We decided to save aggregated data from each “appearance” of a face (i.e. from the time a face was identified until it doesn’t appear in the frame for a few seconds).

Some examples of aggregate data are “most common emotion”, “first emotion” and “last emotion”. Average emotion would be the key building block for generating an “emotion distribution” for each face the app recognized. This would enable the app to say “Person x is angry, but he is angry 75% of the time”.

High-Level Social Pattern Recognition

In order to identify high level social patterns we broke them down into basic building blocks that our model could identify. For example:

The app was able to identify the “Cheering person x up” pattern by detecting a person with a neutral expression for some time and then detecting the same person with a happy face later.

Another pattern the app was able to detect was the “Insulting person x” pattern by detecting a person with a neutral expression and then an angry expression.

Challenges

One of our most significant challenges in developing the app was reducing the network latency to make it work in real-time. We solved this by sending frames to the server intermittently and sending some of the image in low resolution. We considered other solutions, but they were infeasible during the hackathon.

During development, we found some misidentified emotions were bothersome. Therefore, to improve the user experience, we tweaked the app to only predict an emotion if one of the classes was assigned a much higher probability than the others, indicating that the model was confident in the classification. If no emotion was predicted, the assigned emotion was “Neutral”.

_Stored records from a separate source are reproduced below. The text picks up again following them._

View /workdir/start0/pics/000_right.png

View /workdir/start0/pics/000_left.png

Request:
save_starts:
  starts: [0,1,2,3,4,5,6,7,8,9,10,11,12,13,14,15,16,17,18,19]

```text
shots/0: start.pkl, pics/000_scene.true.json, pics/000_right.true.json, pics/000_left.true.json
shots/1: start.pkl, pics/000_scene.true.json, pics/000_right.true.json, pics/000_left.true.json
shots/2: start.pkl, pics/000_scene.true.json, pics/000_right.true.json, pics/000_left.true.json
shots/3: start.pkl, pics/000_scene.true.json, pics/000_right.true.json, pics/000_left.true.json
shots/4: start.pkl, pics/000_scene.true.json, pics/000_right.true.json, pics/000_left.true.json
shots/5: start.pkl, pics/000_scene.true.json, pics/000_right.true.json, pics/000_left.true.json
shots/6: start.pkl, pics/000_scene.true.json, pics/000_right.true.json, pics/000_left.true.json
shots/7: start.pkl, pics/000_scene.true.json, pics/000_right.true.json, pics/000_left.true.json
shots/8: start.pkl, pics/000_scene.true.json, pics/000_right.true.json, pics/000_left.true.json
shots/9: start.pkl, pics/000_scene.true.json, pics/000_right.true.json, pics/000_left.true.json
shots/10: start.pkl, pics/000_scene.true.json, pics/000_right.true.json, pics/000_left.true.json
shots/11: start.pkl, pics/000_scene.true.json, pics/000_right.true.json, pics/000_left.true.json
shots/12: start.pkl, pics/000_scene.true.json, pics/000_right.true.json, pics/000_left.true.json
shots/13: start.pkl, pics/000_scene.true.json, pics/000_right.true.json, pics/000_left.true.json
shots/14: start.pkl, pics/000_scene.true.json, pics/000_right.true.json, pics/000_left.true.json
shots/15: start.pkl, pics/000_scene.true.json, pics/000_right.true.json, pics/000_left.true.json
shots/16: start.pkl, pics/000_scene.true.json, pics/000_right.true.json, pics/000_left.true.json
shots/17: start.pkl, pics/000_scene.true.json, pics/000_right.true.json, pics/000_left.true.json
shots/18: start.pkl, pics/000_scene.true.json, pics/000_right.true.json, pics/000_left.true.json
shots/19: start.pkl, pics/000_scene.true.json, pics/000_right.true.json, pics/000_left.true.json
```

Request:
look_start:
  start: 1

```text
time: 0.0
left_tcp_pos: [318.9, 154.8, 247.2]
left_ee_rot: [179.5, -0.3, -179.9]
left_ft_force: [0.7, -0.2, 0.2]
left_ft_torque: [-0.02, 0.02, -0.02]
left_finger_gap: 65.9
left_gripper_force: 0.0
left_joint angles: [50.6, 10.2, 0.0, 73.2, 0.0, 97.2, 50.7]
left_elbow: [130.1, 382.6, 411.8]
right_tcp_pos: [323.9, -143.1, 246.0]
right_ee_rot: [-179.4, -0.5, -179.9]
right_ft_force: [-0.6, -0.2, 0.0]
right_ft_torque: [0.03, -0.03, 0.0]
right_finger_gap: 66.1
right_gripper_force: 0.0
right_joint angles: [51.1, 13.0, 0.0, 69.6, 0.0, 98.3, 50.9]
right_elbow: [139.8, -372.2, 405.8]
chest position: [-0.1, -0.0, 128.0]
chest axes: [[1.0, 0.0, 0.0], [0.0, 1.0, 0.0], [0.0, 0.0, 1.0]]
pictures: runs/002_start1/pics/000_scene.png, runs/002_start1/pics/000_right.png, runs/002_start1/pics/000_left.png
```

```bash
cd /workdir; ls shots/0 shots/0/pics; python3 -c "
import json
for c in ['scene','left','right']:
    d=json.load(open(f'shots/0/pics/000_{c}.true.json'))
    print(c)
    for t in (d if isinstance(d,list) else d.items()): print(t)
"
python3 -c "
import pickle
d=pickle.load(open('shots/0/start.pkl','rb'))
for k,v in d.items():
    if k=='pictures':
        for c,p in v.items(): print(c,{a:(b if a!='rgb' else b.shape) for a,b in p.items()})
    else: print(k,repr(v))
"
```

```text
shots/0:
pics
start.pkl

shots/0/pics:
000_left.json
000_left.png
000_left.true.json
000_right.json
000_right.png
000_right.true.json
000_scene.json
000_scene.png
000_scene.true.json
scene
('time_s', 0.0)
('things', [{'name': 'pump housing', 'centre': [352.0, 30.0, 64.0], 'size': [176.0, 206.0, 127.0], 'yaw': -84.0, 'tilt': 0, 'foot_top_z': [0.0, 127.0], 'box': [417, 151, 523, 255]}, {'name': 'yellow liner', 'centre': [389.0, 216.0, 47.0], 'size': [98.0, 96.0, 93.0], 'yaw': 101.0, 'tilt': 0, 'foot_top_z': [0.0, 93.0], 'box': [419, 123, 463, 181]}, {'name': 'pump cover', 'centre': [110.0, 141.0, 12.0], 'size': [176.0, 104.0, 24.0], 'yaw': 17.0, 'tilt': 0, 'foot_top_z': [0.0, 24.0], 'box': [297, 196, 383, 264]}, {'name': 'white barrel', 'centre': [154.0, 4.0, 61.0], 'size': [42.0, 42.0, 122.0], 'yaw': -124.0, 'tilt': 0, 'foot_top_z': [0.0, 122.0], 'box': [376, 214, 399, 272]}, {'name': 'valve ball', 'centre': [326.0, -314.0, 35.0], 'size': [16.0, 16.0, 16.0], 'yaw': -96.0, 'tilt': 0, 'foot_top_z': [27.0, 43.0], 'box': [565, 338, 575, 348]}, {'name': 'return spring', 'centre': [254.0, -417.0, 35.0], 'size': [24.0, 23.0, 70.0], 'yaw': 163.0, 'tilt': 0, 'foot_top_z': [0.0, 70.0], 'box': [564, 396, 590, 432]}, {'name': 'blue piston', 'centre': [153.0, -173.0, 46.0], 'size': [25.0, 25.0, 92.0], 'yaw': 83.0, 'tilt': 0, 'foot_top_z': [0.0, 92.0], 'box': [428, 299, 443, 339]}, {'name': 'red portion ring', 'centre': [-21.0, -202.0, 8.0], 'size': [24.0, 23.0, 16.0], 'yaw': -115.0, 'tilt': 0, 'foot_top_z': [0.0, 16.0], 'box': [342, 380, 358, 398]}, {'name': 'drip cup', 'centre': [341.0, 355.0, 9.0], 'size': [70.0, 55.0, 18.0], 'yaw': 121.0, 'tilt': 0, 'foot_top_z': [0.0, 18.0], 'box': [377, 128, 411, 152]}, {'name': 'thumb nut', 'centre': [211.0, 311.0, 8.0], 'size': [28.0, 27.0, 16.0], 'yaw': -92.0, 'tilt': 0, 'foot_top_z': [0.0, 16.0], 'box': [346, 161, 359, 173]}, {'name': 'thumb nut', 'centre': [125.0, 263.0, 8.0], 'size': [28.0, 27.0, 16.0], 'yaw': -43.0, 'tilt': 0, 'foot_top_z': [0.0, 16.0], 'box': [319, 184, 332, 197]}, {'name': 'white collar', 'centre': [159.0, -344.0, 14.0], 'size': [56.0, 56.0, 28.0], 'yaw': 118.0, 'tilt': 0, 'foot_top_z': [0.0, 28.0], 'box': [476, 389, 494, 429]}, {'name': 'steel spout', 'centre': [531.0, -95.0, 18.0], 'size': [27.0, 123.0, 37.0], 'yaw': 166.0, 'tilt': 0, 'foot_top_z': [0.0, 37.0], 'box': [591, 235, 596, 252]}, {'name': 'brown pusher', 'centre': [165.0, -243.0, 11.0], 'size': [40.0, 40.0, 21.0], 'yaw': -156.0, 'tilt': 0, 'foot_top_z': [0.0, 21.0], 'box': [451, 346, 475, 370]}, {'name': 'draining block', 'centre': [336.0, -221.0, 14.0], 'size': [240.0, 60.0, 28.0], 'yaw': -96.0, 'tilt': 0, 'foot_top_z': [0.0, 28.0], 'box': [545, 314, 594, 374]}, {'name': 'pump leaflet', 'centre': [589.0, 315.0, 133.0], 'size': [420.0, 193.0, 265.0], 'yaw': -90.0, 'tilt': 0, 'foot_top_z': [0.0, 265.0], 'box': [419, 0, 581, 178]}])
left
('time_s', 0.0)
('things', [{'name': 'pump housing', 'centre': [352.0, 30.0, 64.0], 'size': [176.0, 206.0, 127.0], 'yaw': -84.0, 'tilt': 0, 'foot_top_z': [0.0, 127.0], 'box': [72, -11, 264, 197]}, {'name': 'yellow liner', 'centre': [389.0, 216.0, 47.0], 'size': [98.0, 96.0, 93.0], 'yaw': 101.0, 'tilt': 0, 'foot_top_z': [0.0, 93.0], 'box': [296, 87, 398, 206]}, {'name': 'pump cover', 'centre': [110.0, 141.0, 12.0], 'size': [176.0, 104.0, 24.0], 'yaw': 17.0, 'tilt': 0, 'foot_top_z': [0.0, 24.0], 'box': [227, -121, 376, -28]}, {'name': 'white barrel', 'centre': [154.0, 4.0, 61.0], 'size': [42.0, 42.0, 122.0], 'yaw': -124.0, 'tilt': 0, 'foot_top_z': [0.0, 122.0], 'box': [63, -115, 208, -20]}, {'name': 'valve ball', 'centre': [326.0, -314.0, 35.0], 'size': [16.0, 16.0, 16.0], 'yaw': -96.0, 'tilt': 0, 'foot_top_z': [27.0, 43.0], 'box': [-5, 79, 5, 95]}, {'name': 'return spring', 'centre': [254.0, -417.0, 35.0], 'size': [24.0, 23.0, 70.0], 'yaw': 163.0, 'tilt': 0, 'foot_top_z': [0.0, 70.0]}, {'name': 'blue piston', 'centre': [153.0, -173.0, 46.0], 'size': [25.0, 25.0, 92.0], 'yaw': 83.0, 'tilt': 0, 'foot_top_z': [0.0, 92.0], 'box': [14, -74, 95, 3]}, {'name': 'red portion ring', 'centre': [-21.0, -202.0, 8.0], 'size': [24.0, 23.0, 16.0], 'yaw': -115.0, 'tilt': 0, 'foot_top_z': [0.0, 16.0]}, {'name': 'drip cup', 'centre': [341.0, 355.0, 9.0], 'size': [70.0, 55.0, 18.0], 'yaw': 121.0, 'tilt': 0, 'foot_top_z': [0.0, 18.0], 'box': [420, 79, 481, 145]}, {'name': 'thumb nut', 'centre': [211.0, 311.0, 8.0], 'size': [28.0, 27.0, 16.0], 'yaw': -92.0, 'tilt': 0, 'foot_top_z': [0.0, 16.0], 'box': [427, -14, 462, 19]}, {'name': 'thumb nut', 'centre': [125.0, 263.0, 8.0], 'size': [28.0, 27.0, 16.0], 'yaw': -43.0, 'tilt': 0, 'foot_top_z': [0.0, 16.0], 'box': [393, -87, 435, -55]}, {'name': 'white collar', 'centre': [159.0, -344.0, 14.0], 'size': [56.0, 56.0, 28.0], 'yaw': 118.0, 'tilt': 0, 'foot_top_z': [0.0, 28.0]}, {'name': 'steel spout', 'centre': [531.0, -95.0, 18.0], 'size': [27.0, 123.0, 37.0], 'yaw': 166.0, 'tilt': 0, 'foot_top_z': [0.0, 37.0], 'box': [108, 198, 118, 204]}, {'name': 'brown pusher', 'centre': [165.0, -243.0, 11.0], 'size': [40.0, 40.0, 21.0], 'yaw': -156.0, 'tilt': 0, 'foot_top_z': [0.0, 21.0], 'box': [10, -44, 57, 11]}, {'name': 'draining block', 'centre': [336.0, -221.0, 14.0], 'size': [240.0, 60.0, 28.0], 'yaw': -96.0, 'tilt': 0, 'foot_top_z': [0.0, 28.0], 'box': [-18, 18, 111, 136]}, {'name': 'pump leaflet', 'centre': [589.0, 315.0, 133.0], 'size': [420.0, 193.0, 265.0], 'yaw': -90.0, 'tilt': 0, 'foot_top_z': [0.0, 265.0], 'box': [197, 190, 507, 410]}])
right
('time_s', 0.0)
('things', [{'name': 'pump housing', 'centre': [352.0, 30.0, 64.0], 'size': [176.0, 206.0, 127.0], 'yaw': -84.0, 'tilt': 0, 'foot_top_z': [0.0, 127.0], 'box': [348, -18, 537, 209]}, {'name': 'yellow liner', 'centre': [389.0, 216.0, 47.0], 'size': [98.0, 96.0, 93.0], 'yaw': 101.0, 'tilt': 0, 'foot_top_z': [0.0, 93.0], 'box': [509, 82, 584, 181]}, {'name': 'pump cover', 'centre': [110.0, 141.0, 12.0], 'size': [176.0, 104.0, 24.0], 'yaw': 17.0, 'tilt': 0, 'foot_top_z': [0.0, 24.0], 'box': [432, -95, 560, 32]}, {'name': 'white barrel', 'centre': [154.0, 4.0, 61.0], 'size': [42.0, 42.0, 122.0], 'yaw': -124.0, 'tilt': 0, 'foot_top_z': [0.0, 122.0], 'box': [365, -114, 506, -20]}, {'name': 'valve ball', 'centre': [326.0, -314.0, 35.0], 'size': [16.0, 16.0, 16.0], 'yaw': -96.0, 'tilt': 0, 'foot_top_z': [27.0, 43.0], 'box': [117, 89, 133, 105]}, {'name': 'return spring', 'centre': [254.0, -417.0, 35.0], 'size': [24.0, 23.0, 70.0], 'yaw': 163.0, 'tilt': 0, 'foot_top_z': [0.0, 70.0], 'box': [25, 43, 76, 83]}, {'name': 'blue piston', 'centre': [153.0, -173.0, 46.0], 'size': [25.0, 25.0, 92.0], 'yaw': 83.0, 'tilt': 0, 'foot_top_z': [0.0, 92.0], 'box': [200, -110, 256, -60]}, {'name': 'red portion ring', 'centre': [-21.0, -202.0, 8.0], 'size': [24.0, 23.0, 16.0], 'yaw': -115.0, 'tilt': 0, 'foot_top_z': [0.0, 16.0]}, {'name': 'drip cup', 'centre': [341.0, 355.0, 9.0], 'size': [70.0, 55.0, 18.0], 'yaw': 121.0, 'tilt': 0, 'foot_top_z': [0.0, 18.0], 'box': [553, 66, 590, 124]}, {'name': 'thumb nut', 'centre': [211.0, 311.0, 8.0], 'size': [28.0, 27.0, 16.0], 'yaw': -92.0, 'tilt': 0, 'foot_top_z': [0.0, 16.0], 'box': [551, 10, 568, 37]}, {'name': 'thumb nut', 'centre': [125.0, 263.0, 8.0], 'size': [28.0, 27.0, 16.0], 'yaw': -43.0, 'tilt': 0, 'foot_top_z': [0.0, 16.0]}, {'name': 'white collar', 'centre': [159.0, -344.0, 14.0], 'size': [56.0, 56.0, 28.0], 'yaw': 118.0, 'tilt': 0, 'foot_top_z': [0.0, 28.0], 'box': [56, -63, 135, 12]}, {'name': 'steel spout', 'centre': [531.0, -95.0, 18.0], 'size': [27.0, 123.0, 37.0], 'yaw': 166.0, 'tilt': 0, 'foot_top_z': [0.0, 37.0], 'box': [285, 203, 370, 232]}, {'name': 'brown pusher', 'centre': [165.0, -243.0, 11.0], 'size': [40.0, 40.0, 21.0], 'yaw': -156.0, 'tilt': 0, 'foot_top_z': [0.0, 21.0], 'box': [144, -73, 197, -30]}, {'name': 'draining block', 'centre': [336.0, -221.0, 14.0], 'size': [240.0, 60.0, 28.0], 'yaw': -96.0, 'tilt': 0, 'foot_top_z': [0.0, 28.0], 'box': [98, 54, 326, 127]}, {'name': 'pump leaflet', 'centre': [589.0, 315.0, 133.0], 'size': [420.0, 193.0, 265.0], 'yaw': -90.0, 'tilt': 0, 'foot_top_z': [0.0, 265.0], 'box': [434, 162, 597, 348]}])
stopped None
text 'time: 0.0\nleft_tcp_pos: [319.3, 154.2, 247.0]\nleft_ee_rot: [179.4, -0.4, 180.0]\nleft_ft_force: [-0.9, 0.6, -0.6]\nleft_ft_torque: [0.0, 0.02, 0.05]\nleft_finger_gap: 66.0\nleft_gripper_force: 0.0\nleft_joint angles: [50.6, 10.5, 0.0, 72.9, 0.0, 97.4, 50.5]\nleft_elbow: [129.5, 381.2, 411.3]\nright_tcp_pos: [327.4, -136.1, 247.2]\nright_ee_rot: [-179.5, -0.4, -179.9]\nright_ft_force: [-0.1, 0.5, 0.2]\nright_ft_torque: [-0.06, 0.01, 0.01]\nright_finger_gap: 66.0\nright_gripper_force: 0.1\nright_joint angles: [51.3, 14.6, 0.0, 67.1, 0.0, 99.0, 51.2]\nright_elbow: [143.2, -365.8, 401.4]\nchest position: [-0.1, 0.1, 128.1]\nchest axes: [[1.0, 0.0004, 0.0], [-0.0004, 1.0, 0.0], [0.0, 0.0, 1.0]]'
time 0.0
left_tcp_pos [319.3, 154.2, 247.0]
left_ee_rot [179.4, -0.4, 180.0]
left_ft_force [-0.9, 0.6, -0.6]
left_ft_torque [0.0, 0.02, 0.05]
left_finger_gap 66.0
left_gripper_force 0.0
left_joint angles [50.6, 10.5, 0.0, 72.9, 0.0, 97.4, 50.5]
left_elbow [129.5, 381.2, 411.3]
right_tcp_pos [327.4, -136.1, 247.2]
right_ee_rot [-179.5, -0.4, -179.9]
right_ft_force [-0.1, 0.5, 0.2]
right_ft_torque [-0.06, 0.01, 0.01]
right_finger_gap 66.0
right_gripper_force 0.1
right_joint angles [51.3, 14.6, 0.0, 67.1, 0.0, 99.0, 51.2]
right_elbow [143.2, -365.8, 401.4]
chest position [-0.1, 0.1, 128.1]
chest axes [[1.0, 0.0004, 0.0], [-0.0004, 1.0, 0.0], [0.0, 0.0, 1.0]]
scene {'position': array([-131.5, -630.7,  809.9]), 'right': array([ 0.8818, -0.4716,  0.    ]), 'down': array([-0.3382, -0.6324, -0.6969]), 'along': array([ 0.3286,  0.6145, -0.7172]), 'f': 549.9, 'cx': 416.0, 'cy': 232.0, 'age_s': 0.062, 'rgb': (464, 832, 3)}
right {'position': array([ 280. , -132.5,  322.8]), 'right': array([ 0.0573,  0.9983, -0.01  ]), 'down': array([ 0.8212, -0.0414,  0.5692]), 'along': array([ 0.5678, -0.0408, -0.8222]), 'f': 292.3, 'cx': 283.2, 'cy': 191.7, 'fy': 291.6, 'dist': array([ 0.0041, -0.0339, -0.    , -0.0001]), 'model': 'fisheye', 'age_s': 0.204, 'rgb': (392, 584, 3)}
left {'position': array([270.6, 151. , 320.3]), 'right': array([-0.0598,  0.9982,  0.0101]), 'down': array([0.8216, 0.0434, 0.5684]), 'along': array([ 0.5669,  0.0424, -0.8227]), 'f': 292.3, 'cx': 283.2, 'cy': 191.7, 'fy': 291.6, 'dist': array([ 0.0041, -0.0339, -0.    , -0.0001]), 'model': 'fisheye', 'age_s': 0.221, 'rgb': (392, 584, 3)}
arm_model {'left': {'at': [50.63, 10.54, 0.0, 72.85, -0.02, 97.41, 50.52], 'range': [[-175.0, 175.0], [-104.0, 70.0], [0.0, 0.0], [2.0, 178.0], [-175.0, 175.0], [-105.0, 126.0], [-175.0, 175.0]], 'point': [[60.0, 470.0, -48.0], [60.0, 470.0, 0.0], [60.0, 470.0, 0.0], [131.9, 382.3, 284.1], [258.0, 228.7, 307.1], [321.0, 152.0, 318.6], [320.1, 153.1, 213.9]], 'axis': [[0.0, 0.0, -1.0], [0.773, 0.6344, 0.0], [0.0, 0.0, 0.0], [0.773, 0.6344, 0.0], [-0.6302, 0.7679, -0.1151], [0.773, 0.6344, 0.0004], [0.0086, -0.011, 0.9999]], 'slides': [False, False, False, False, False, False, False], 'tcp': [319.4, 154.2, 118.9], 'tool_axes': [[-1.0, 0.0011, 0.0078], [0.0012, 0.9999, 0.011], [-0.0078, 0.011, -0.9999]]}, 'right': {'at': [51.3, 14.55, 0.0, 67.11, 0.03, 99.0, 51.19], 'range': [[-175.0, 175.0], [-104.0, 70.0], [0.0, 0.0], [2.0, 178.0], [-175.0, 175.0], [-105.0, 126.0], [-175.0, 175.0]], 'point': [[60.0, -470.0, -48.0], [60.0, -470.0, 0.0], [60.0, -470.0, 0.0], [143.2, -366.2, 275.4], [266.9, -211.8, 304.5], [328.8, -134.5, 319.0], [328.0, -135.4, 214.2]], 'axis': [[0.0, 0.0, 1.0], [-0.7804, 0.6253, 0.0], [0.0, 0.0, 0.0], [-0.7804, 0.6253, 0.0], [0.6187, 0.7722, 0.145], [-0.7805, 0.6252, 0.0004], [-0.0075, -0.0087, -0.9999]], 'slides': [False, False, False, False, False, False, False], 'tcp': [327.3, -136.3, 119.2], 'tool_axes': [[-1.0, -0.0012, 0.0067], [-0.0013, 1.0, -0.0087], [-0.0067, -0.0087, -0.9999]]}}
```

By the end of the hackathon we had a working app that was visually pleasing, worked in real-time and most importantly provided value!

Lessons learned

Scraping is rough. We assumed that scraping images from the internet wouldn’t be very difficult and would enable us to level up our model. Neither of these assumptions was correct.

Sleep is overrated. On the second night of the hackathon our team slept less than 6 hours (all four of us combined!!!).

Data Science + Programming = Success. We were able to create a common language despite our diverse backgrounds. Each team member gave it their all and we wouldn’t have succeeded otherwise.

Closing Remarks

At the end of the day, it was very gratifying to tackle and overcome big technical challenges, collaborate with experts in specialties other than our own and, at the same time, create a prototype of something to do good for the world. We even shared a lot of laughs in the process.

We would like to thank the entire DataHack2018 staff for an amazing hackathon. The good vibes you spread throughout the event and the smoothness with which everything was run really made it an event to remember!

I would like to thank Philip Tannor for assisting in writing this and Rochelle Meiseles for editing.